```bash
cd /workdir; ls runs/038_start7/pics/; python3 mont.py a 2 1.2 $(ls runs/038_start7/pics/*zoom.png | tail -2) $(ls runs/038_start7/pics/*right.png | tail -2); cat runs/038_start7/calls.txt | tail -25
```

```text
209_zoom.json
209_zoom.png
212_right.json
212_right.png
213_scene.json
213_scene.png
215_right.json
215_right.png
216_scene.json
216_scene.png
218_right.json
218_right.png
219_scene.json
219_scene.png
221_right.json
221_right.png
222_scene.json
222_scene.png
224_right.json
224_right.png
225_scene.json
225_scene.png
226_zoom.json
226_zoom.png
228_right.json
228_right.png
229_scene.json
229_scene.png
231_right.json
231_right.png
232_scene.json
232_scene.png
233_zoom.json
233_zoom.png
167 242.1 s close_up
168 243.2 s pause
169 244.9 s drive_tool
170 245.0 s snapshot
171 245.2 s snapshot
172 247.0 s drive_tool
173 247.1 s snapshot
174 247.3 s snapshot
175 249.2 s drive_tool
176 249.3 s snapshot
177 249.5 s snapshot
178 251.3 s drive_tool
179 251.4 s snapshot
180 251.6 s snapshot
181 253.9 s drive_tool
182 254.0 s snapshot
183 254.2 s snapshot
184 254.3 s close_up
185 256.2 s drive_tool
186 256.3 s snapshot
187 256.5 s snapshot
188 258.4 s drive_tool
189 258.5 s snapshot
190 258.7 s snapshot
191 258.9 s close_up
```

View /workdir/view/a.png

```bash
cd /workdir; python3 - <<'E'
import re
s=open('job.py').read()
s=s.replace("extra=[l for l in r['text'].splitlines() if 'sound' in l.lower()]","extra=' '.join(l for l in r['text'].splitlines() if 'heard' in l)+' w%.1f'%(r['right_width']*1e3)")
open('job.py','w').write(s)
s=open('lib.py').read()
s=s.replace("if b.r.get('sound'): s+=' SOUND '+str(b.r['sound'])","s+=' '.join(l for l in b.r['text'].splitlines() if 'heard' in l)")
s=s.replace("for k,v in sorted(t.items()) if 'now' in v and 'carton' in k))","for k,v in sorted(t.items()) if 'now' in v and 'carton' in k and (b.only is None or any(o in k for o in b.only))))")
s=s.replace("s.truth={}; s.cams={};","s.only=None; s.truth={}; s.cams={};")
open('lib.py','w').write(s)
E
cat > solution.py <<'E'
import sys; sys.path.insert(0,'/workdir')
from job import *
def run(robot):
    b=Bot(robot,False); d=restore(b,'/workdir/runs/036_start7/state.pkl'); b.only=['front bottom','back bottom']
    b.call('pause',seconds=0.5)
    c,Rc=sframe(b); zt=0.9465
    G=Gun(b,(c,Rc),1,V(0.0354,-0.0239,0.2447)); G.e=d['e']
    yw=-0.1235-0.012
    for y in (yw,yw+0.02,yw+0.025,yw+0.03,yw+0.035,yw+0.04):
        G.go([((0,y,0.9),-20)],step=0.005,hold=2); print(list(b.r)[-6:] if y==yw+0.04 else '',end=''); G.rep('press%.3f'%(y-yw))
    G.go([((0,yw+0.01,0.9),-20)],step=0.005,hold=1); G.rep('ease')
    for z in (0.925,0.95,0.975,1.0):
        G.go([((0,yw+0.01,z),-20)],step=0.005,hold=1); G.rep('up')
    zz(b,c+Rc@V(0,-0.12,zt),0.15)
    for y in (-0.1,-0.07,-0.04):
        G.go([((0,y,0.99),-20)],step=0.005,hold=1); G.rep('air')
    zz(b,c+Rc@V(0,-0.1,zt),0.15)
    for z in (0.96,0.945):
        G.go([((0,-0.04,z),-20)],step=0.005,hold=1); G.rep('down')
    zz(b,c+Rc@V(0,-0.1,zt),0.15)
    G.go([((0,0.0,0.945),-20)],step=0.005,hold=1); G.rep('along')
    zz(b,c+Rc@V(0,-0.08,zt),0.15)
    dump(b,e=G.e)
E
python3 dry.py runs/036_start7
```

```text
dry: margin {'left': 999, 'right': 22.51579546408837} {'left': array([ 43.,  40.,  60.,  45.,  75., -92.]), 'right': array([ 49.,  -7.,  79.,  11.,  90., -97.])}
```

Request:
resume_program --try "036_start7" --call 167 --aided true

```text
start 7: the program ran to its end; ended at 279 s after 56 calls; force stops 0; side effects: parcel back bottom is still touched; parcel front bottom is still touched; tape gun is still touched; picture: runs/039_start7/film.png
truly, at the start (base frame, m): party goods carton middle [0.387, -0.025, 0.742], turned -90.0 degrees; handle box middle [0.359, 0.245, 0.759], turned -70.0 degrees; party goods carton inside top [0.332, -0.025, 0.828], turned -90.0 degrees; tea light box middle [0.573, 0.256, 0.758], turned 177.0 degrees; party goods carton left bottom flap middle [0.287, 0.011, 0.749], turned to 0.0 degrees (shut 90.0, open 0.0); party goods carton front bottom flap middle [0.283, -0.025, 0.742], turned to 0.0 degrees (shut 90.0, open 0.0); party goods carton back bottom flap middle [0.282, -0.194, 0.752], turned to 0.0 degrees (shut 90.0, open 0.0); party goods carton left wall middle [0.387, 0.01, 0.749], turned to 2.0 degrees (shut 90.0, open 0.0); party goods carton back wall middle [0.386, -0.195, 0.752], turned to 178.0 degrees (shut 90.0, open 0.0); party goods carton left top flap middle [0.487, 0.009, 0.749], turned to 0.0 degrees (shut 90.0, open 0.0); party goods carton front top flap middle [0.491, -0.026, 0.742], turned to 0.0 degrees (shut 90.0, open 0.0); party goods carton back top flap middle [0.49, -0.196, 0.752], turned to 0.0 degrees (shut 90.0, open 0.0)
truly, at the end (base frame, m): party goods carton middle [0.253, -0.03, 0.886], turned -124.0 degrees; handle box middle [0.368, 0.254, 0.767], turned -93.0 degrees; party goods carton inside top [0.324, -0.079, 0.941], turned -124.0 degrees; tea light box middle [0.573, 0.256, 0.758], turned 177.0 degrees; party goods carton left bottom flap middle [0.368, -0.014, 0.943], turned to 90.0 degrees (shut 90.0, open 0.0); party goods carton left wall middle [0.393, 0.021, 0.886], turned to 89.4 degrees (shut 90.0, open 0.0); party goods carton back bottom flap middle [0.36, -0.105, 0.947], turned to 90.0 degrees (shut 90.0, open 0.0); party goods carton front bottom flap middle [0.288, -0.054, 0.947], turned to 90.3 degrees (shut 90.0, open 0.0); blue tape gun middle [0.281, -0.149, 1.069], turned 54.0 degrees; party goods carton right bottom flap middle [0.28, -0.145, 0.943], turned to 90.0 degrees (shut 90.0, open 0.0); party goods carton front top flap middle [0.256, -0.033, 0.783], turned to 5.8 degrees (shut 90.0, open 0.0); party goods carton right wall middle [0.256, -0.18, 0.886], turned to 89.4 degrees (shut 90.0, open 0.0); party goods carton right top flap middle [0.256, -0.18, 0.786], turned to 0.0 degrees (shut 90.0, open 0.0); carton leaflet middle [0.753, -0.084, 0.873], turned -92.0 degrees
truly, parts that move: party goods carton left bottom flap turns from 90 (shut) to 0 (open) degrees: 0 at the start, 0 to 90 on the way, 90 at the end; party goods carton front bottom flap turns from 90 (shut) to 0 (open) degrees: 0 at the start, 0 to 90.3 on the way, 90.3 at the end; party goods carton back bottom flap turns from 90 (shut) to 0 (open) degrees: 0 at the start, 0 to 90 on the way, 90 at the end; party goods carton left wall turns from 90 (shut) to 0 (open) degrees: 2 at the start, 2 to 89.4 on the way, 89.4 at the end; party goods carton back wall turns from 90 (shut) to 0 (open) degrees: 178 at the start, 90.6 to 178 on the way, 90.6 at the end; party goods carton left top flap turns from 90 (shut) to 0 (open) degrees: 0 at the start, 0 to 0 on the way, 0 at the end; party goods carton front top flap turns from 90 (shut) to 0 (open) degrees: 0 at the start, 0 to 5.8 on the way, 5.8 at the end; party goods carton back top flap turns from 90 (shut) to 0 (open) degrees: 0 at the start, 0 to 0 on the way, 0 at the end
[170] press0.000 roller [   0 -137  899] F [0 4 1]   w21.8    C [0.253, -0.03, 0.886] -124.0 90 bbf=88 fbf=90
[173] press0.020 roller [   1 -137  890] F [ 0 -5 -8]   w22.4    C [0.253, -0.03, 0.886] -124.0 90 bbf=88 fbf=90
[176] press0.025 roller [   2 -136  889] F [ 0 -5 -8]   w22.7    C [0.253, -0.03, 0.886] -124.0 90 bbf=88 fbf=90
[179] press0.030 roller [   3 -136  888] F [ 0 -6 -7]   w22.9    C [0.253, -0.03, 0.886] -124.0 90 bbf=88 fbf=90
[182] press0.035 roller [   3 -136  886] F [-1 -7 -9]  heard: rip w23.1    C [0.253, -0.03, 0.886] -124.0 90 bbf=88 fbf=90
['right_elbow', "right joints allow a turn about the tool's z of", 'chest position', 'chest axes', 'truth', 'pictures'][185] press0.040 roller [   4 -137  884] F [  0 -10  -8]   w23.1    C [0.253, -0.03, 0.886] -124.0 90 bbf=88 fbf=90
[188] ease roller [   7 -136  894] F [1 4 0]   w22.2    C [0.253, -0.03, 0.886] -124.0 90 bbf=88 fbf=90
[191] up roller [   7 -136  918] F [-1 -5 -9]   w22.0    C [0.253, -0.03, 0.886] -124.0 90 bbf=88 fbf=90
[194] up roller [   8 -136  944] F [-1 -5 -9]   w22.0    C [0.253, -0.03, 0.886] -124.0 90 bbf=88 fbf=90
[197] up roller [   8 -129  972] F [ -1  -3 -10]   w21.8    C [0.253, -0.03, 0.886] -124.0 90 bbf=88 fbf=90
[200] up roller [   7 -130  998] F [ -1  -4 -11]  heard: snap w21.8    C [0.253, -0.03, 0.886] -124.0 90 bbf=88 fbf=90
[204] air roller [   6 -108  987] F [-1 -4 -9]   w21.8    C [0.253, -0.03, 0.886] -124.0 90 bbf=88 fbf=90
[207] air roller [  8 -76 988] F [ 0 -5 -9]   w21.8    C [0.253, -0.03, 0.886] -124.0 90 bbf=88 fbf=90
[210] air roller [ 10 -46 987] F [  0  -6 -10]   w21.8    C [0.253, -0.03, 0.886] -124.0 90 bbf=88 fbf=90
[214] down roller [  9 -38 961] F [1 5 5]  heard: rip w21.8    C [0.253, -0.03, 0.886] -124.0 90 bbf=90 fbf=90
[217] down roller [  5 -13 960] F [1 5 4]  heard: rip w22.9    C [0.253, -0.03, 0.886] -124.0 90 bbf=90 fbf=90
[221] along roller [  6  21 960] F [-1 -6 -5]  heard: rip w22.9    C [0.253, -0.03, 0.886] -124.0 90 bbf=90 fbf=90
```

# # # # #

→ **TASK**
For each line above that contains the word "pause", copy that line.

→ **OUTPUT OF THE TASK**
168 243.2 s pause
    b.call('pause',seconds=0.5)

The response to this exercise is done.